President Trump’s fiscal 2018 budget calls for the construction of “a physical wall” on the Mexican border, a recommitment to a top Trump campaign promise.
The budget proposal, released Tuesday, calls for a $2.6 billion investment in border security, including “funding to plan, design and construct a physical wall along the southern border.”
“This investment would strengthen border security, helping stem the flow of people, drugs, and other illicit material illegally crossing the border,” the document reads.
The president’s budget is a request to Congress for funding. Congress will determine actual spending. Nevertheless, the document is a statement of Trump’s intentions.
“We are absolutely dead serious about the wall,” Office of Management and Budget Director Mick Mulvaney said at a White House briefing Tuesday. Mulvaney said that it is a top-three budget priority for Trump, along with taking care of veterans and defense and addressing the debt.

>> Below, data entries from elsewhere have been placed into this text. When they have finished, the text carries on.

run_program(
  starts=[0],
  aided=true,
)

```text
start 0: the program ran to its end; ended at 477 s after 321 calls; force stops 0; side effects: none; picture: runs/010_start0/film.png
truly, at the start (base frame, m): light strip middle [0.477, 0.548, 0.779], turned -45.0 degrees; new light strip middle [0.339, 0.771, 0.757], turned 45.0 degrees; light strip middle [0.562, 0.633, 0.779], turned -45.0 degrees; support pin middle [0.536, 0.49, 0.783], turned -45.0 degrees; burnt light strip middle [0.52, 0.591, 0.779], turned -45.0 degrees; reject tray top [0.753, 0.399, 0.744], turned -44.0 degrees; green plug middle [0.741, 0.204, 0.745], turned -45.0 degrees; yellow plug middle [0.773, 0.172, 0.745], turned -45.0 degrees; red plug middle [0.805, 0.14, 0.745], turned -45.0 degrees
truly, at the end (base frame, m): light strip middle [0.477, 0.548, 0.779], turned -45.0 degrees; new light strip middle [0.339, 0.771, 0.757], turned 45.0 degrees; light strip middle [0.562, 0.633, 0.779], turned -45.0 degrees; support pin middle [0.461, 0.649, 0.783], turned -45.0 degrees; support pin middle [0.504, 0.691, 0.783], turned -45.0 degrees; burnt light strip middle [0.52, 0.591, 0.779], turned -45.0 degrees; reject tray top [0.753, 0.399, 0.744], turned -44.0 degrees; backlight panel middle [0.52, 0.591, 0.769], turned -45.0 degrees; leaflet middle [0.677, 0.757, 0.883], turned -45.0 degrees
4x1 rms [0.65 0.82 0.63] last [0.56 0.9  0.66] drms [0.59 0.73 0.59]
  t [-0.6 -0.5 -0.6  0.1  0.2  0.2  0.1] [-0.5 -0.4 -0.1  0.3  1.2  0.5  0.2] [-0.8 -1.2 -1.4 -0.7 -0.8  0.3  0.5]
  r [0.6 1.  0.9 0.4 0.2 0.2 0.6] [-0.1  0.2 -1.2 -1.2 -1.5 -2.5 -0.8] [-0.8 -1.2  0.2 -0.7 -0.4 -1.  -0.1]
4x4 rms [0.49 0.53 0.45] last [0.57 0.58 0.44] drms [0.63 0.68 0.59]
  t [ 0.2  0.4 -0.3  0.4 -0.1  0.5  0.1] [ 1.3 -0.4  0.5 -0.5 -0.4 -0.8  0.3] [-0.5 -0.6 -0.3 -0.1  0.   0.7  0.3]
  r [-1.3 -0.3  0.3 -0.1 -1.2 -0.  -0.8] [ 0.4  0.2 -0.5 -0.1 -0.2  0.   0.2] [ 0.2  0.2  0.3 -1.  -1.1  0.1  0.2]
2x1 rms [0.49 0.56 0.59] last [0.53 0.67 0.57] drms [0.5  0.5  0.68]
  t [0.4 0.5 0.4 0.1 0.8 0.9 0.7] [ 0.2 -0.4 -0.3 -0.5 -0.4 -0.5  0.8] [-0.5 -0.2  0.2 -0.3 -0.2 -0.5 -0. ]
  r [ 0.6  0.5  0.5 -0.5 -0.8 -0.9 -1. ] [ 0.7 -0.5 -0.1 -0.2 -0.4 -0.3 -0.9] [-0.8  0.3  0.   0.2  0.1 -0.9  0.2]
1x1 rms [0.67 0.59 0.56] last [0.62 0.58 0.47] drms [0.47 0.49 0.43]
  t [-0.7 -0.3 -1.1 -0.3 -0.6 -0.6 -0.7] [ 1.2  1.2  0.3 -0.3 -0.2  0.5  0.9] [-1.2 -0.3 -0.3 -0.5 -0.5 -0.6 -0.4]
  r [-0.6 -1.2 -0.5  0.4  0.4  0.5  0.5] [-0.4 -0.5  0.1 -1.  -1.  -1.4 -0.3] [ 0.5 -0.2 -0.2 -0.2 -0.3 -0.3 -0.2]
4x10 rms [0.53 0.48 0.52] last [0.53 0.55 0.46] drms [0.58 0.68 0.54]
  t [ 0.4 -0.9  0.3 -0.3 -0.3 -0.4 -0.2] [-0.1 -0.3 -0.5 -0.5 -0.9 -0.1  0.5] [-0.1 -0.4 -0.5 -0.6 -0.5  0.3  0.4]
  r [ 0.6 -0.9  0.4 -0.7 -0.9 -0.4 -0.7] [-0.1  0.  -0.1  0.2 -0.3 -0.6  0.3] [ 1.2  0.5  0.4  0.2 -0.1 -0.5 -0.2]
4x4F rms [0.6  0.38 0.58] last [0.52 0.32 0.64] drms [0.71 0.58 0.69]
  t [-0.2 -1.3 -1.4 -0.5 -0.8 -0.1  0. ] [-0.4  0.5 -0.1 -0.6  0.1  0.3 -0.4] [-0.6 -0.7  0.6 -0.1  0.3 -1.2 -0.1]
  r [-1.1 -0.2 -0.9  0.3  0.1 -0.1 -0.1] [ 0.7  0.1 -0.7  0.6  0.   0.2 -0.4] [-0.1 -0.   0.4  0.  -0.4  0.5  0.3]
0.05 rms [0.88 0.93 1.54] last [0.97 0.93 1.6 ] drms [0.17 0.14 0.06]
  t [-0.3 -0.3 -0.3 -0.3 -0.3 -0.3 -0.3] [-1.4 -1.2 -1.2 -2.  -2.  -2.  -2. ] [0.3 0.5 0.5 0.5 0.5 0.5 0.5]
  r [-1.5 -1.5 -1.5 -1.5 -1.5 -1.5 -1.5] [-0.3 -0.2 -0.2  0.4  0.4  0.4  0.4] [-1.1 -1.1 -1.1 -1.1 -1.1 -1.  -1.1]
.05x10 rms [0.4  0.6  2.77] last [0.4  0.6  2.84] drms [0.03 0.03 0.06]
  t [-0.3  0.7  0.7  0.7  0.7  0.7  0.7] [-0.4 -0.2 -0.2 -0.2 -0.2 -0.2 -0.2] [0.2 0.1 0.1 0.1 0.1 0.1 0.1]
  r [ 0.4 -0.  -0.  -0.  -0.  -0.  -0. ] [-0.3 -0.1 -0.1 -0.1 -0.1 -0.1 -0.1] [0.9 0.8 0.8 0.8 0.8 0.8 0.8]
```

Trump’s commitment to following through with an actual border wall — a proposal opposed by Democrats and some Republicans, including some in districts along the border — was questioned after the spending deal for the rest of fiscal 2017, which ends Sept. 30, did not include funding for a physical wall.
After the administration reached that deal with Congress at the beginning of May, Mulvaney defended it on the grounds that it upgraded existing border security features, such as fences.
“We’re going to continue to press on” in requesting more funding for the wall, Mulvaney said.
The administration has not yet decided on specifics relating the the wall, such as the material that will be used to make it, and different wall types will be slated for different parts of the border, Mulvaney said.
He added that some of the funding sought for fiscal year 2018 will go toward the infrastructure for wall construction, such as running access roads and material to the border, rather than to the wall itself. “You don’t automatically, magically build a wall in the middle of nowhere,” Mulvaney told reporters.
The Justice Department said the department is planning on spending almost $2 million on fighting land claims in court.
There is a $1.8 million request by the department’s Environment and Natural Resources Division to hire 12 attorneys “to meet the litigation, acquisition and appraisal demands during the construction along the border between Mexico and the United States.”
Reporter Kelly Cohen contributed to this report.